Please note that the following document, although believed to be correct at the time of issue, may not represent the current position of the CRA.
Prenez note que ce document, bien qu'exact au moment émis, peut ne pas représenter la position actuelle de l'ARC.
Please note that the following document, although believed to be correct at the time of issue, may not represent the current position of the CCRA.
Prenez note que ce document, bien qu'exact au moment émis, peut ne pas représenter la position actuelle de l'ADRC.
Principle Issue: What are the tax consequences arising from a disposition of shares of a company listed on a foreign stock exchange where the shares are disposed of by a resident of Canada who acquired the shares when he was a non-resident of Canada.
Position: The shares were deemed to have been disposed of, and reacquired, at fair market value at the time the taxpayer became a resident of Canada. When the shares are subsequently disposed of the taxable capital gain is the proceeds of disposition less the f.m.v. of the shares at the time the taxpayer became a resident of Canada.

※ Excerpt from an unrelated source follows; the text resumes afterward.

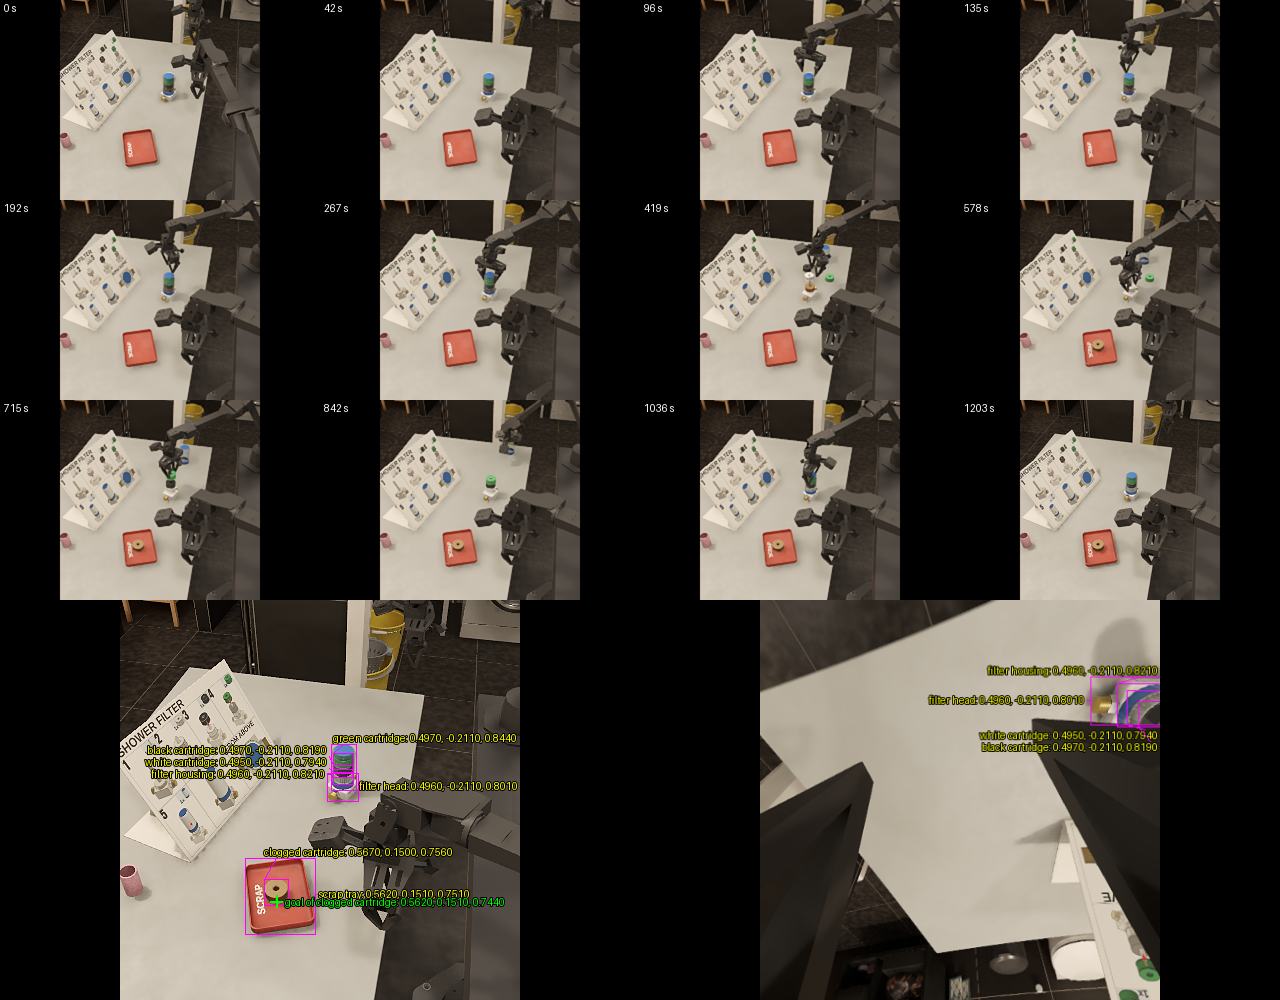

Reasons: Subsection 128.1(1)
XXXXXXXXXX 2002-014793
Gilles L. Gosselin
July 9, 2002
Dear XXXXXXXXXX:
Re: Deemed Disposition of Shares on Immigration
We are writing in response to your letters dated May 30, 2002 and May 9, 2001 regarding the tax consequences arising from a disposition of shares and to follow up our telephone conversations of June 18 and 19, 2002 (XXXXXXXXXX/Gosselin). We apologize again on behalf of the CCRA for the delay in responding to your written enquiry.
Our understanding is that you have a client who came to Canada from the United Kingdom (U.K.) in 1998, at which time he owned shares of a U.K. company that are traded on the London Stock Exchange (the "Shares"), and at which time he became a resident of Canada. He subsequently disposed of some of the Shares when he was resident of Canada. You would like to know whether the disposition is taxable in Canada.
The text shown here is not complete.